Darío del Niño Jesús Castrillón Hoyos (4 July 1929 – 18 May 2018) was a Colombian cardinal of the Catholic Church. He was Prefect of the Congregation for the Clergy from 1996 to 2006 and President of the Pontifical Commission Ecclesia Dei from 2000 until his retirement in 2009. He was made a cardinal in 1998.

== Early life ==

Born in Medellín, Colombia, Castrillón Hoyos attended the seminaries in Antioquia and Santa Rosa de Osos before studying at the Pontifical Gregorian University in Rome. He was ordained to the priesthood by Archbishop Alfonso Carinci on 26 October 1952. He obtained a doctorate in canon law and specialization in religious sociology, political economics, and ethical economics from the Gregorian. Castrillón Hoyos also studied at the Sociology Faculty of the University of Louvain in Belgium.

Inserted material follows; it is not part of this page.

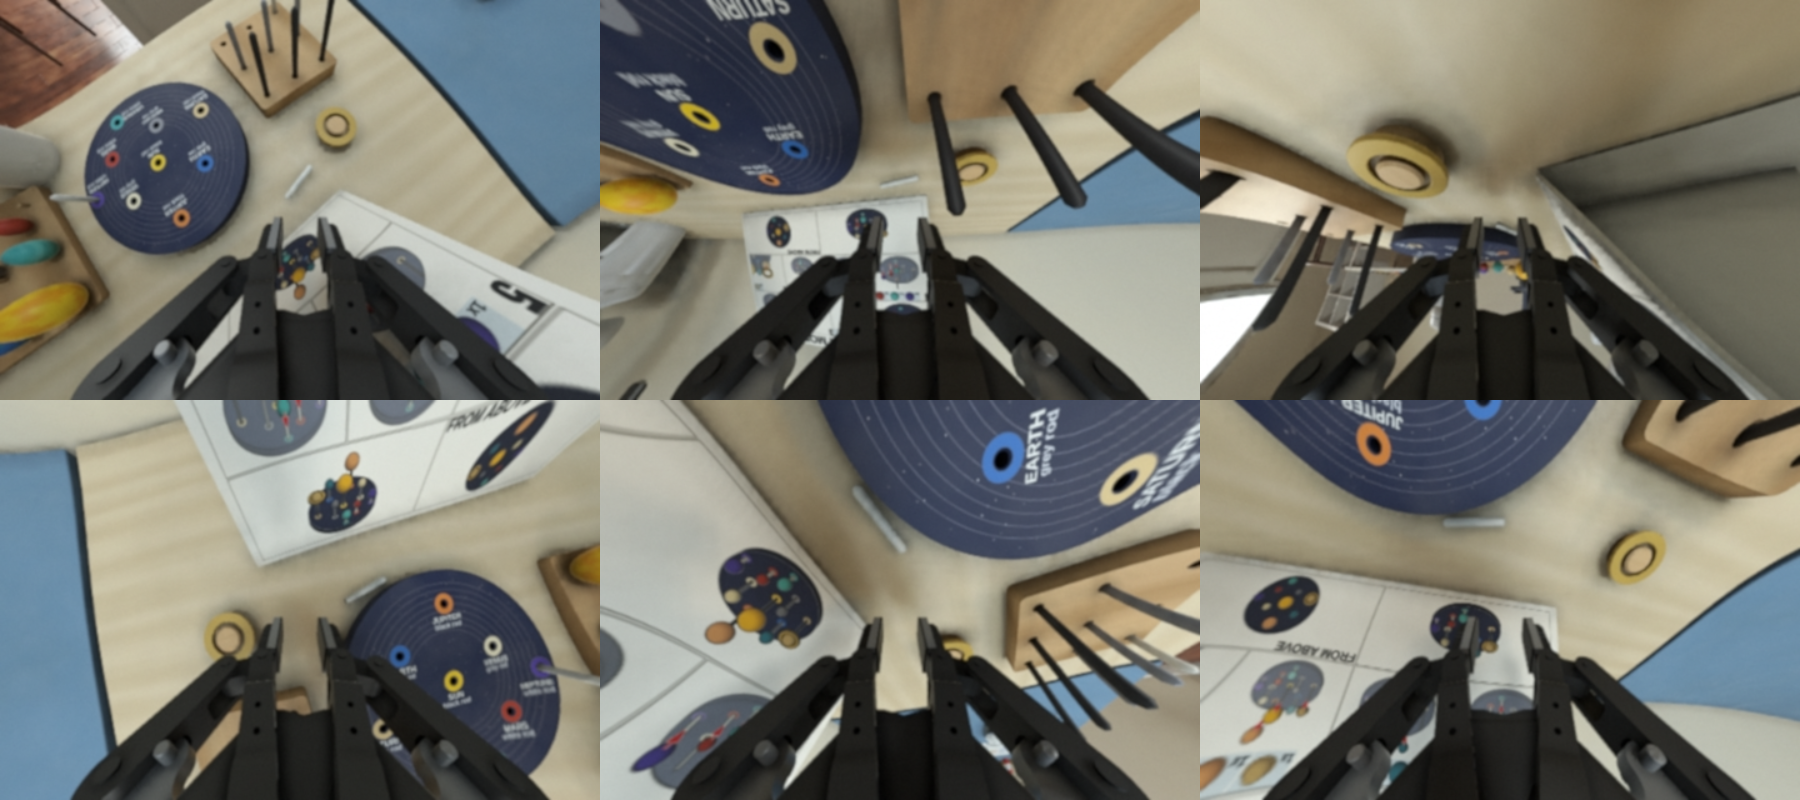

Upon returning to Colombia, he served as a curate for two rural parishes in Yarumal from 1954 to 1971. He then served as director of Cursillos, of the national pastoral program, and of the Legion of Mary. After becoming an official in the diocesan curia of Santa Rosa de Osos, Castrillón was made director of radiophonic schools. In 1959 he became the diocesan delegate of Catholic Action, and also worked as ecclesiastical assistant to the Catholic Workers Youth. He did catechetical and curial work before serving as general secretary of the Colombian Episcopal Conference.

== Bishop ==

On 2 June 1971, Castrillón Hoyos was appointed Coadjutor Bishop of Pereira and Titular Bishop of Villa Regis by Pope Paul VI. He received his episcopal consecration on 18 July from Archbishop Angelo Palmas, with Archbishop Aníbal Muñoz Duque and Bishop Baltasar Álvarez Restrepo serving as co-consecrators. Castrillón Hoyos succeeded Alvarez Restrepo as Bishop of Pereira on 1 July 1976.

While Bishop of Pereira, Castrillón Hoyos was reported to have walked the streets at night to help feed abandoned children. While many Latin American bishops refused to accept contributions from suspected drug lords, Castrillón Hoyos accepted donations for his diocesan charities, arguing that by accepting the funds, they would be diverted from funding crime and instead used to help the poor. He said that when accepting such donations, he had warned the donors personally that their donations "would not save their souls". Castrillón Hoyos once disguised himself as a milkman to gain access to the home of drug lord Pablo Escobar, and after revealing himself, the bishop persuaded Escobar to confess his sins. Castrillón Hoyos also served as Secretary General (1983–1987) and President (1987–1991) of the Latin American Episcopal Conference, where he opposed liberation theology, which many of his colleagues supported.

Castrillón Hoyos was made Archbishop of Bucaramanga on 16 December 1991. He remained in that post until 15 June 1996, when he became Pro-Prefect of the Congregation for the Clergy in the Roman Curia.

== Cardinal ==

John Paul II created him Cardinal-Deacon of SS. Nome di Maria al Foro Traiano in the consistory of 21 February 1998. Two days later, on 23 February, Castrillón Hoyos was given the title Prefect of the Congregation for Clergy. On 26 October of that same year he served as papal envoy to the signing of the peace accord between Peru and Ecuador to settle their border dispute.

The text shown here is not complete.